Perlu Diwaspadai Bulan Puasa Dijadikan “Kegiatan Kampanye” PEMILU | Alim Mustofa
Cari Berita

Advertisement

Perlu Diwaspadai Bulan Puasa Dijadikan “Kegiatan Kampanye” PEMILU

Alim Mustofa
Jumat, 25 Mei 2018

AlimMustofa.com - Pelaksanaan tahapan kampanye beririsan dengan pelaksanaan ibadah puasa bagi umat Islam menjadi ruang bagi pasangan calon maupun peserta pemilu untuk memanfaatkan bulan puasa untuk kepentingan politik.

Ruang bulan puasa dan lebaran menjadi “ajang” adu kepentingan yang dimanfaatkan oleh pasangan calon dan peserta pemilu dalam meraih simpati masyarakat pemilih untuk mengucapkan selamat menunaikan ibadah puasa dan mengucapkan selamat hari raya idul fitri, harus menjadi perhatian bagi lembaga pengawas pemilu dalam melakukan pengawasan pelaksanaan kampanye.

Berbagai bentuk kegiatan yang bernuansa agama akan semarak dalam “pencitraan” pasangan calon dan peserta pemilu dalam ruang publik selama bulan puasa dan hari raya idul fitri, baik dalam bentuk spanduk, pemberitaan yang bernuansa iklan di media massa cetak maupun elektronik. Kegiatan tersebut tida dapat dipungkiri selama penyelenggaraan pemilihan dan pemilu beririsan dengan bulan puasa.
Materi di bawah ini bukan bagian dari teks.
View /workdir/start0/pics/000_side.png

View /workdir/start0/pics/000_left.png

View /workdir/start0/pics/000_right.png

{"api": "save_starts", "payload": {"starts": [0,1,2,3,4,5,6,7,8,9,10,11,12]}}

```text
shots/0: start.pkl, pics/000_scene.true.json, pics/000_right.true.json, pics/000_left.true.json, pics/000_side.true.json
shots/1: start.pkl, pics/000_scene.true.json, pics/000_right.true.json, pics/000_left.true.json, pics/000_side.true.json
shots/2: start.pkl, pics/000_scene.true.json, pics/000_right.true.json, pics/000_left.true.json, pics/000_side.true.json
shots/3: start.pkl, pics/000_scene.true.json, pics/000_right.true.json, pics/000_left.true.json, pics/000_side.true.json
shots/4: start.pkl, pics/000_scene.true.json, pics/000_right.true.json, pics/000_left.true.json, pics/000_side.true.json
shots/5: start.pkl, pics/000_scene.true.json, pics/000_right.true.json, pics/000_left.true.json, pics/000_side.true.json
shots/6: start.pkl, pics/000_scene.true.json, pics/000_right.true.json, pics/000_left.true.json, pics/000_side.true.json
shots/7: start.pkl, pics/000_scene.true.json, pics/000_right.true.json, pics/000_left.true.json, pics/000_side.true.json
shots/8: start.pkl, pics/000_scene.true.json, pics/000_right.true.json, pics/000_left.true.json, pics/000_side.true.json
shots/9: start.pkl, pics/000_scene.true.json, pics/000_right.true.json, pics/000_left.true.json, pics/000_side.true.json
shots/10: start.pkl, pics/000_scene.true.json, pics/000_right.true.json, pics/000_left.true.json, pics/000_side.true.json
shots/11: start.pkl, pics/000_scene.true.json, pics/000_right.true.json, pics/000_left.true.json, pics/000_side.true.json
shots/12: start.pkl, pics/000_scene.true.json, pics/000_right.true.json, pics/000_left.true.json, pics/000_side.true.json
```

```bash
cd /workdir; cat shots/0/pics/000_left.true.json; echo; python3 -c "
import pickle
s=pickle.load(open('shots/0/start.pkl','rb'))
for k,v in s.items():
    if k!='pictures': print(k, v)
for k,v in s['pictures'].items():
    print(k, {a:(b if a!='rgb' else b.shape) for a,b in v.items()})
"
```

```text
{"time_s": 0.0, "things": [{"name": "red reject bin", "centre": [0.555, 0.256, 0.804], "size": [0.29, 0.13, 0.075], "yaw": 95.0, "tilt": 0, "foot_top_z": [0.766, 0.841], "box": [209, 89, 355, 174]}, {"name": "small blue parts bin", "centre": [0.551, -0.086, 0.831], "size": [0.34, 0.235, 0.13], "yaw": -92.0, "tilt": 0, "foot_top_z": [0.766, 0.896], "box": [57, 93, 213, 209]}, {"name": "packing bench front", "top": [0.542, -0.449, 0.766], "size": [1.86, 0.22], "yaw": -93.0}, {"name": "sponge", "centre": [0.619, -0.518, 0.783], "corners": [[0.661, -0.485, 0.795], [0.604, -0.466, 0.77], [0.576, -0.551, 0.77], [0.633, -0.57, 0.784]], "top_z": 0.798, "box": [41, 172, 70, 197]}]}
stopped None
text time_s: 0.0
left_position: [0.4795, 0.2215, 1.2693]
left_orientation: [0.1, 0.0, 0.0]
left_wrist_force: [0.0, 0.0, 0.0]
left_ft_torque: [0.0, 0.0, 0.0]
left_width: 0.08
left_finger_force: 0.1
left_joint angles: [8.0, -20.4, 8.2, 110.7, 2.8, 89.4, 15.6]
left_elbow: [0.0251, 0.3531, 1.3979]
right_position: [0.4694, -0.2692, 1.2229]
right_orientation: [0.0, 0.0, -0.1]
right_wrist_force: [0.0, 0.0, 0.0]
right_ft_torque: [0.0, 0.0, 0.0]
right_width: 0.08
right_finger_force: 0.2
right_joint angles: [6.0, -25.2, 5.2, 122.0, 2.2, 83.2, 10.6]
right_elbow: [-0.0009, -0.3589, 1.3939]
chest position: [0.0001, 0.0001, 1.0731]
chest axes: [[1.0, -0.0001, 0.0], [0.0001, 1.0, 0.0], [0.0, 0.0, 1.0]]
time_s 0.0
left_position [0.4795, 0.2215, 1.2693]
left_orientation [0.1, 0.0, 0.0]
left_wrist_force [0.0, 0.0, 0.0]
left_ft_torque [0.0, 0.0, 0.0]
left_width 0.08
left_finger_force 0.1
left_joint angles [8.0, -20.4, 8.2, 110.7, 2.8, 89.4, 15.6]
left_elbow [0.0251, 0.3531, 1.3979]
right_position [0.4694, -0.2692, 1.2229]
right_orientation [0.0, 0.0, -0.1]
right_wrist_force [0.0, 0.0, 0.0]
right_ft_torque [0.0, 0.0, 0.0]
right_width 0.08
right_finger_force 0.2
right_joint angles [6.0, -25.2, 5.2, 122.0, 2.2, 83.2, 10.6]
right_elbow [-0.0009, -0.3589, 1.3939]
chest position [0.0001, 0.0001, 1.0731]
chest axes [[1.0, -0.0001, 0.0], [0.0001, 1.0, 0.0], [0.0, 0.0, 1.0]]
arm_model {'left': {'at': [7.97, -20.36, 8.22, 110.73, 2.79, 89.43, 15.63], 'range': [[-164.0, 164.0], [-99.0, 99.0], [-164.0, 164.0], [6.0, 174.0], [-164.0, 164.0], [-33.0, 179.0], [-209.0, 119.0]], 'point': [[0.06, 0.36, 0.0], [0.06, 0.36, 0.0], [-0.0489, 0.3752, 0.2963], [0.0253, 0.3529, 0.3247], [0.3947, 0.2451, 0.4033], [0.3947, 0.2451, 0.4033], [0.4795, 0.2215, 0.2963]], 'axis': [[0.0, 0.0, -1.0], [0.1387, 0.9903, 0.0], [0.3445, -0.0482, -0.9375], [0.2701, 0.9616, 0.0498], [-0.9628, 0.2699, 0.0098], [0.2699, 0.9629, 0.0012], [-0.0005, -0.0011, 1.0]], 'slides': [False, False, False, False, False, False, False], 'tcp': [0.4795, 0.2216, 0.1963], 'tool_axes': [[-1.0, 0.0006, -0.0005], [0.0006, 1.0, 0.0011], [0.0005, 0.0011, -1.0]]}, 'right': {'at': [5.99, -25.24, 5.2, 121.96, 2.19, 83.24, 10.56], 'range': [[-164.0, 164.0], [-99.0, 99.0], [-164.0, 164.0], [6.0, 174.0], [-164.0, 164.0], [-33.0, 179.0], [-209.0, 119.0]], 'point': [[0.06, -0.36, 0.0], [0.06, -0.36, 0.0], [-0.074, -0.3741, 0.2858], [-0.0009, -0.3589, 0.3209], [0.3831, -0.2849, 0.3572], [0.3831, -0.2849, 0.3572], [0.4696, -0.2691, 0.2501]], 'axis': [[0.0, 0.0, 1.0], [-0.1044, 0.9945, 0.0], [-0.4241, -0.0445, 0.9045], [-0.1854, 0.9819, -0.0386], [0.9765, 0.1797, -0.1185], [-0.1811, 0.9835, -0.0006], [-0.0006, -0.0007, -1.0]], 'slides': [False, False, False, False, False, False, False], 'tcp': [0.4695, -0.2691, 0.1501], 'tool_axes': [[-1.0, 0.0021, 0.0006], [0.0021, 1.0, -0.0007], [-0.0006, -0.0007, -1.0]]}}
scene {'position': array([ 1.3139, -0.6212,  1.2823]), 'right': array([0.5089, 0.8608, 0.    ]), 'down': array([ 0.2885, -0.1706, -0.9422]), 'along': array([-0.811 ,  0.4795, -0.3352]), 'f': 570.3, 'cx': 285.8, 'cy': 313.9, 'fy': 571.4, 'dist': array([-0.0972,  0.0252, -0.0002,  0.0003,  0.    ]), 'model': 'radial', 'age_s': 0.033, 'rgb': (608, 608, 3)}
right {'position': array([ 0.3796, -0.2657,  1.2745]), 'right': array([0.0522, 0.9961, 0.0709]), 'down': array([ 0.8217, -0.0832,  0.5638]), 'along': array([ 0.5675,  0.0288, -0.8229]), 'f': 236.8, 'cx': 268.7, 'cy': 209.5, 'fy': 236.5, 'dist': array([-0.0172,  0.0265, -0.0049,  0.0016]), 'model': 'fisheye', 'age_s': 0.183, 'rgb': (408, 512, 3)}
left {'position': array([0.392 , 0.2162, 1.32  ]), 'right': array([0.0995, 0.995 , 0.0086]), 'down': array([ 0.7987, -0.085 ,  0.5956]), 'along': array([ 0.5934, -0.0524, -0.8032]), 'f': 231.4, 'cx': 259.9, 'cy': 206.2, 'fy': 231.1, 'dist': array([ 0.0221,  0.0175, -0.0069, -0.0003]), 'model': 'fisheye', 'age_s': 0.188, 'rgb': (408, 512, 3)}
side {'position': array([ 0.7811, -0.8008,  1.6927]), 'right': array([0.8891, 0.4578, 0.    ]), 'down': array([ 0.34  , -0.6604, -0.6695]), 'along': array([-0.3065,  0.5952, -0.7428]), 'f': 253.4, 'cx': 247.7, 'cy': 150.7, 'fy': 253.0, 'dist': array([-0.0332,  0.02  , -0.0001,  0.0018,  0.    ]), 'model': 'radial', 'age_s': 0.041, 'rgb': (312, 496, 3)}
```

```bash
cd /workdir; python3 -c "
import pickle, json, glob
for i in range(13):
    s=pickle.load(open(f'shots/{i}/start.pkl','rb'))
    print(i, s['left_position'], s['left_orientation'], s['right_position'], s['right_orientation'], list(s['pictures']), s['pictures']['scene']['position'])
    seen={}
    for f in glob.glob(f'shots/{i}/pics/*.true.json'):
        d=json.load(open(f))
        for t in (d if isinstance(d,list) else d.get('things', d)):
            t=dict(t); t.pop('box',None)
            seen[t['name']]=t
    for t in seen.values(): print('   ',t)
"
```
Sejauh manakah batasan kegiatan yang bernuansa keagamaan dikemas sedemikian rupa menjadi “kegiatan kampanye” oleh pasangan calon dan peserta pemilu. Terdapat beberapa modus yang dikemas sedemikian rupa untuk menghindari jeratan pelanggaran pelaksanaan kampanye.

Kita dapat melihat di beberapa media elektronik yang selalu marak dihiasi penyampaian ucapan selamat menunaikan ibadah puasa atau ucapan sejenis dengan mambahasakan tidak secara fulgar dengan mengatasnamakan pasangan calon atau peserta pemilu, namun masyarakat telah memahami bahwa itu dilakukan oleh peserta pemilu.

Dalam penyelenggaraan pemilihan Gubenur, Bupati dan Walikota tahun 2018 telah memasuki tahapan kampanye, namun terhadap bentuk kampanye di media elektronik dilaksanakan selama 21 hari sampai dengan masa tenang, artinya iklan kampanye baru akan tayang mulai tanggal 10 Juni 2018 sampai dengan tanggal 23 Juni 2018.

Sedangkan untuk penyelenggaraan Pileg tahapan kampanyenya dilaksanakan setelah penetapan DCT (Daftar Calon Tetap) anggota DPR, DPD, DPRD Provinsi dan DPRD Kabupaten/Kota, maka saat ini belum boleh melakukan kampanye dalam bentuk iklan di media massa. Namun di ruang publik telah banyak baliho dan spanduk yang menampilkan pimpinan parpol untuk menyampaikan berbagai bentuk slogan dan penyampaikan ucapan sejenisnya, namun tidak semata-mata menampilkan gambar dan logo parpol serta nomor urut parpol.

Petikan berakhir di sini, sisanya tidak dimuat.